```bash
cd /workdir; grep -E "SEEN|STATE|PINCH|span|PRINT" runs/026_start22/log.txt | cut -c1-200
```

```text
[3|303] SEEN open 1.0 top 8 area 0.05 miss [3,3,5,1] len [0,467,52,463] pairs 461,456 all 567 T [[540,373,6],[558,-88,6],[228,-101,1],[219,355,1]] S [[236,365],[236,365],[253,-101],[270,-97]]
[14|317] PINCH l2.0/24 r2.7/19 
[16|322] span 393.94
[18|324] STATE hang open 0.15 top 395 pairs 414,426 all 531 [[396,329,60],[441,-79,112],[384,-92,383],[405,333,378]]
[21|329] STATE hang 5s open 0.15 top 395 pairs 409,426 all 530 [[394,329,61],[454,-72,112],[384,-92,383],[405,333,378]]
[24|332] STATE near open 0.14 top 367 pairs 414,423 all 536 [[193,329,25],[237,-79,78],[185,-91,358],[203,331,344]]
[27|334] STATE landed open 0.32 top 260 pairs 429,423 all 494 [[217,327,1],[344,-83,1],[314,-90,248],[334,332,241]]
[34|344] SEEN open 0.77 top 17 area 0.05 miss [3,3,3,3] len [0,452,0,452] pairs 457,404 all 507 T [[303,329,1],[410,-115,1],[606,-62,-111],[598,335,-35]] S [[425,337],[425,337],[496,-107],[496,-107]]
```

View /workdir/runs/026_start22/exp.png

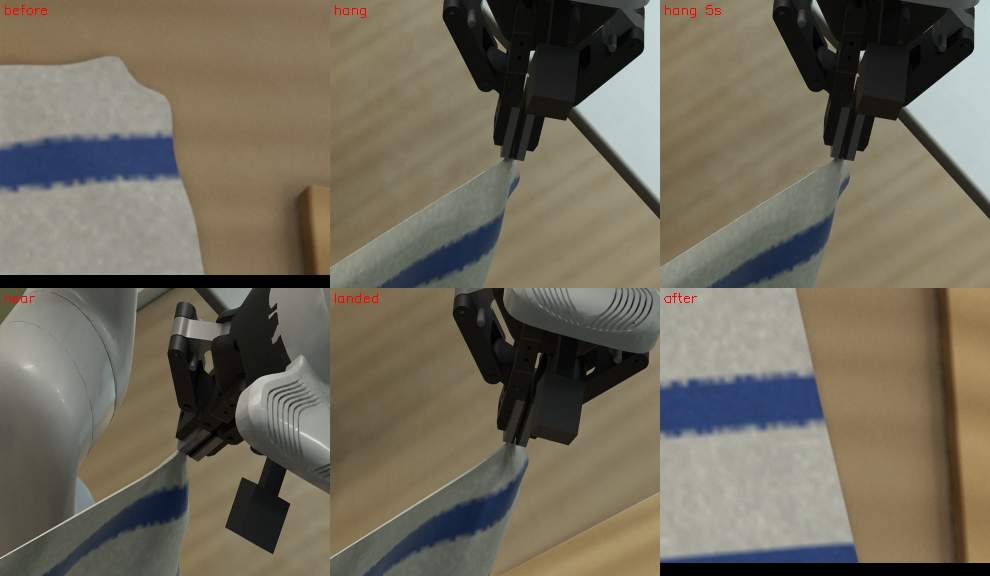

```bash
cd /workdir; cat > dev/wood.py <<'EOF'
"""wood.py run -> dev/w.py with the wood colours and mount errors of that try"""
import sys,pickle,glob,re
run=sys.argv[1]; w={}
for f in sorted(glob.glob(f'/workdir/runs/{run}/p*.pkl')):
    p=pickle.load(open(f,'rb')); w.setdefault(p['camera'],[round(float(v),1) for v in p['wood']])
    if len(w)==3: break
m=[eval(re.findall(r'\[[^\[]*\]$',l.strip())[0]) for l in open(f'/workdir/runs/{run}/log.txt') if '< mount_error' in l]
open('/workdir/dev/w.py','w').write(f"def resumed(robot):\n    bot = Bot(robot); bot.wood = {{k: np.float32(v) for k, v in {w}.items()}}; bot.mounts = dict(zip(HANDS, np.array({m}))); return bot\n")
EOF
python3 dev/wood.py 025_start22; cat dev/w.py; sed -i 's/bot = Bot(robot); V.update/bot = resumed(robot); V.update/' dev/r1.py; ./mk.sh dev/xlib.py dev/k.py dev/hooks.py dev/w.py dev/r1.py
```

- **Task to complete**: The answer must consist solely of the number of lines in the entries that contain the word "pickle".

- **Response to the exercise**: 2